For the second time in two months, a previously unknown portrait captioned "Emily Brontë" is to be auctioned, showing the Wuthering Heights author as a winsome but pensive young woman.
Painted in oils and with the subject gazing directly at the artist with clear brown eyes, the picture is less formal and possibly more flattering than the smaller, bonneted study that sold in December for £23,836, exceeding the reserve price of £10,000-£15,000.
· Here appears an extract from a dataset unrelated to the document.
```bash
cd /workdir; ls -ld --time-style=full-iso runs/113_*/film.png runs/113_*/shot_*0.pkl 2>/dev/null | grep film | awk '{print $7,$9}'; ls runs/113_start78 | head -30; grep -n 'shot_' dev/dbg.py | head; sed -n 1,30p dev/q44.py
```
Measuring 33 by 24cms (13 by 9.5ins), the painting has been reliably sourced to the mid-19th century and has a note of the subject probably made by the artist around the time of painting. But absolute attribution is unlikely, as has been the case with most supposed Brontë portraits apart from the famous study of the sisters painted in 1835 by their brother, Branwell.
The painting has been sent for auction by the Northamptonshire firm JP Humbert, which handled the "bonnet picture" sale. Jonathan Humbert said a private owner brought the portrait into the firm's office after reading about the previous sale. "One unknown portrait of Emily Brontë is lucky enough, but two in two months is quite remarkable," he said. "I am amazed that both have turned up on our doorstep."
Anything with a Brontë tag appears to sell well, although uncertainty about the authenticity of the latest picture has seen the reserve set at between £3,000 and £4,000. Last month the Haworth Parsonage museum, which has the world's greatest trove of Brontë relics, was outbid by a Paris museum for a miniature magazine made by Charlotte Brontë when she was 14.
The dainty handwritten manuscript was bought at Sotheby's by the Musée des Lettres et Manuscrits for £690,850, more than twice the reserve and a record for a literary work by any of the three sisters. The price of the bonnet painting was driven up on the same day by determined phone bidding to Northampton from the US.